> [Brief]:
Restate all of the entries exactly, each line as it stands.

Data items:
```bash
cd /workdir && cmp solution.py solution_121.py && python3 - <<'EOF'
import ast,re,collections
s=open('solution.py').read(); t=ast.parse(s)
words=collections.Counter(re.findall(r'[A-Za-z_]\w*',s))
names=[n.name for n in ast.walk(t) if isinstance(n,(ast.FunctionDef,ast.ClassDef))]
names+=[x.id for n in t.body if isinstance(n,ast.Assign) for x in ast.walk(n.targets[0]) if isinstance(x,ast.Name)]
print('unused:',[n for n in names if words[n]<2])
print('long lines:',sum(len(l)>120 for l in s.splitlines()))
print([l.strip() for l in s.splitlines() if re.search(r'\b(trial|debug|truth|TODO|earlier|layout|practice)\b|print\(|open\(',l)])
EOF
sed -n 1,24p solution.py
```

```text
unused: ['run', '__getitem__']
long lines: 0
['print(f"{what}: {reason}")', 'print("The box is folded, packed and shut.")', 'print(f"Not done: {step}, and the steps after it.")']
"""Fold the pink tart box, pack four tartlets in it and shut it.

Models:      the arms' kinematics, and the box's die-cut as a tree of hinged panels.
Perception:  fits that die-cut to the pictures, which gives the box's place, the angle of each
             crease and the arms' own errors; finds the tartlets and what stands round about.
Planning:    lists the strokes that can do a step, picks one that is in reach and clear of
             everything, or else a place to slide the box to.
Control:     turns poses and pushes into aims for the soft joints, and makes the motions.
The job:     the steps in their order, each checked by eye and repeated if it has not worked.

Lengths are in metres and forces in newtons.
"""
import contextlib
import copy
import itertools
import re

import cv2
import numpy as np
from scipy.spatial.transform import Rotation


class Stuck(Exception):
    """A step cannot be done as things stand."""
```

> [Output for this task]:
```bash
cd /workdir && cmp solution.py solution_121.py && python3 - <<'EOF'
import ast,re,collections
s=open('solution.py').read(); t=ast.parse(s)
words=collections.Counter(re.findall(r'[A-Za-z_]\w*',s))
names=[n.name for n in ast.walk(t) if isinstance(n,(ast.FunctionDef,ast.ClassDef))]
names+=[x.id for n in t.body if isinstance(n,ast.Assign) for x in ast.walk(n.targets[0]) if isinstance(x,ast.Name)]
print('unused:',[n for n in names if words[n]<2])
print('long lines:',sum(len(l)>120 for l in s.splitlines()))
print([l.strip() for l in s.splitlines() if re.search(r'\b(trial|debug|truth|TODO|earlier|layout|practice)\b|print\(|open\(',l)])
EOF
sed -n 1,24p solution.py
```

```text
unused: ['run', '__getitem__']
long lines: 0
['print(f"{what}: {reason}")', 'print("The box is folded, packed and shut.")', 'print(f"Not done: {step}, and the steps after it.")']
"""Fold the pink tart box, pack four tartlets in it and shut it.

Models:      the arms' kinematics, and the box's die-cut as a tree of hinged panels.
Perception:  fits that die-cut to the pictures, which gives the box's place, the angle of each
             crease and the arms' own errors; finds the tartlets and what stands round about.
Planning:    lists the strokes that can do a step, picks one that is in reach and clear of
             everything, or else a place to slide the box to.
Control:     turns poses and pushes into aims for the soft joints, and makes the motions.
The job:     the steps in their order, each checked by eye and repeated if it has not worked.

Lengths are in metres and forces in newtons.
"""
import contextlib
import copy
import itertools
import re

import cv2
import numpy as np
from scipy.spatial.transform import Rotation


class Stuck(Exception):
    """A step cannot be done as things stand."""
```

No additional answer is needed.